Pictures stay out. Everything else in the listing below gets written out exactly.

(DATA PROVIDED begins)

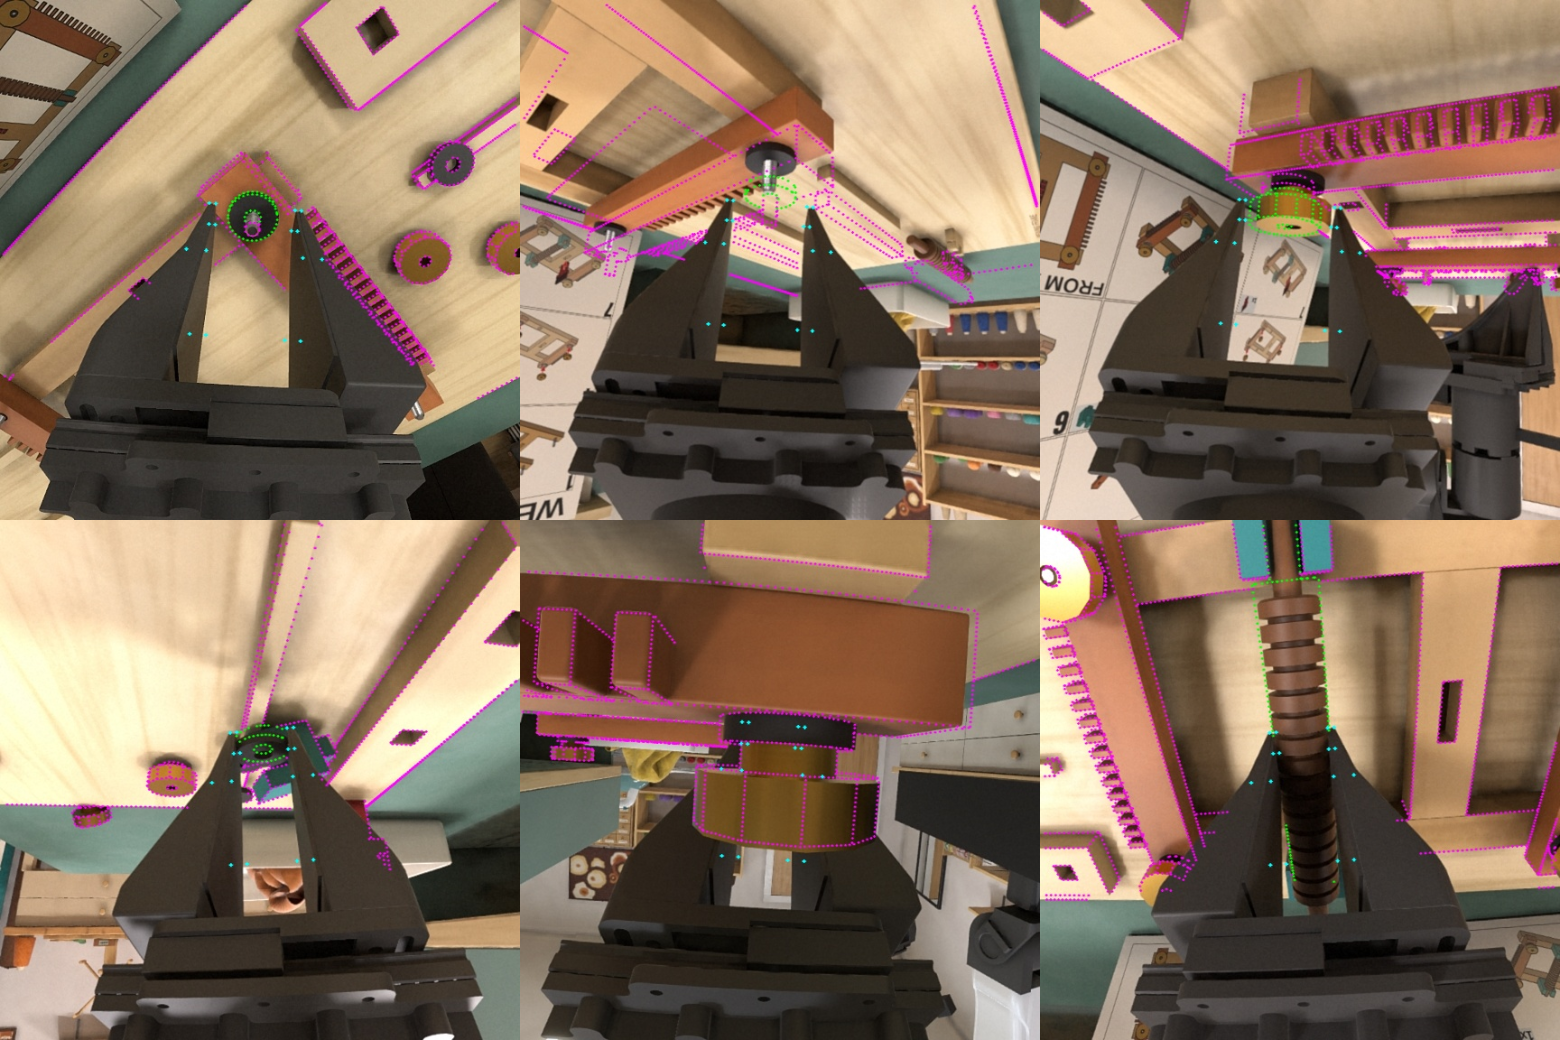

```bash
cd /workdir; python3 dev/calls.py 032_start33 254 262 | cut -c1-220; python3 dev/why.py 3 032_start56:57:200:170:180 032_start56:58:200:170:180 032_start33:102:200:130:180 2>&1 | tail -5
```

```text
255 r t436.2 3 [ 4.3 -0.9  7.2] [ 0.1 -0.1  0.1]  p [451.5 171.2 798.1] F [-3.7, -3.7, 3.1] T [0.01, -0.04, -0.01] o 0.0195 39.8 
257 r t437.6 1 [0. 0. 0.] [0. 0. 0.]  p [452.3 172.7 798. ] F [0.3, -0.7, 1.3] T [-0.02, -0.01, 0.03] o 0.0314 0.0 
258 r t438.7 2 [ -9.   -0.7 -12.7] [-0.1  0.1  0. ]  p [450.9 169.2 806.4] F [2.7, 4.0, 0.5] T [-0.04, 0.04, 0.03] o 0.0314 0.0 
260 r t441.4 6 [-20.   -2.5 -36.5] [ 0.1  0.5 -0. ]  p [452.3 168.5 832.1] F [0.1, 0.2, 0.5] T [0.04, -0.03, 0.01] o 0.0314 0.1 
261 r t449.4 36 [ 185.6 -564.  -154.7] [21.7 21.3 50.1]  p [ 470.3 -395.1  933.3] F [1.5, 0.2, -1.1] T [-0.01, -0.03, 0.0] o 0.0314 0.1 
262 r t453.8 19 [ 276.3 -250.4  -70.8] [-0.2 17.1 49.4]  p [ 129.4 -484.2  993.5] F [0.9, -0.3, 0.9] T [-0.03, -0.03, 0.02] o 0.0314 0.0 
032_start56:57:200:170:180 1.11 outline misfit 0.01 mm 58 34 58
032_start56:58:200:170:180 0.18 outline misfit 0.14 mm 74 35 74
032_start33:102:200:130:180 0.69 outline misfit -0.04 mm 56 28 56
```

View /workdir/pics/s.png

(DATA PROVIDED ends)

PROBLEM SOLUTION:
```bash
cd /workdir; python3 dev/calls.py 032_start33 254 262 | cut -c1-220; python3 dev/why.py 3 032_start56:57:200:170:180 032_start56:58:200:170:180 032_start33:102:200:130:180 2>&1 | tail -5
```

```text
255 r t436.2 3 [ 4.3 -0.9  7.2] [ 0.1 -0.1  0.1]  p [451.5 171.2 798.1] F [-3.7, -3.7, 3.1] T [0.01, -0.04, -0.01] o 0.0195 39.8 
257 r t437.6 1 [0. 0. 0.] [0. 0. 0.]  p [452.3 172.7 798. ] F [0.3, -0.7, 1.3] T [-0.02, -0.01, 0.03] o 0.0314 0.0 
258 r t438.7 2 [ -9.   -0.7 -12.7] [-0.1  0.1  0. ]  p [450.9 169.2 806.4] F [2.7, 4.0, 0.5] T [-0.04, 0.04, 0.03] o 0.0314 0.0 
260 r t441.4 6 [-20.   -2.5 -36.5] [ 0.1  0.5 -0. ]  p [452.3 168.5 832.1] F [0.1, 0.2, 0.5] T [0.04, -0.03, 0.01] o 0.0314 0.1 
261 r t449.4 36 [ 185.6 -564.  -154.7] [21.7 21.3 50.1]  p [ 470.3 -395.1  933.3] F [1.5, 0.2, -1.1] T [-0.01, -0.03, 0.0] o 0.0314 0.1 
262 r t453.8 19 [ 276.3 -250.4  -70.8] [-0.2 17.1 49.4]  p [ 129.4 -484.2  993.5] F [0.9, -0.3, 0.9] T [-0.03, -0.03, 0.02] o 0.0314 0.0 
032_start56:57:200:170:180 1.11 outline misfit 0.01 mm 58 34 58
032_start56:58:200:170:180 0.18 outline misfit 0.14 mm 74 35 74
032_start33:102:200:130:180 0.69 outline misfit -0.04 mm 56 28 56
```

View /workdir/pics/s.png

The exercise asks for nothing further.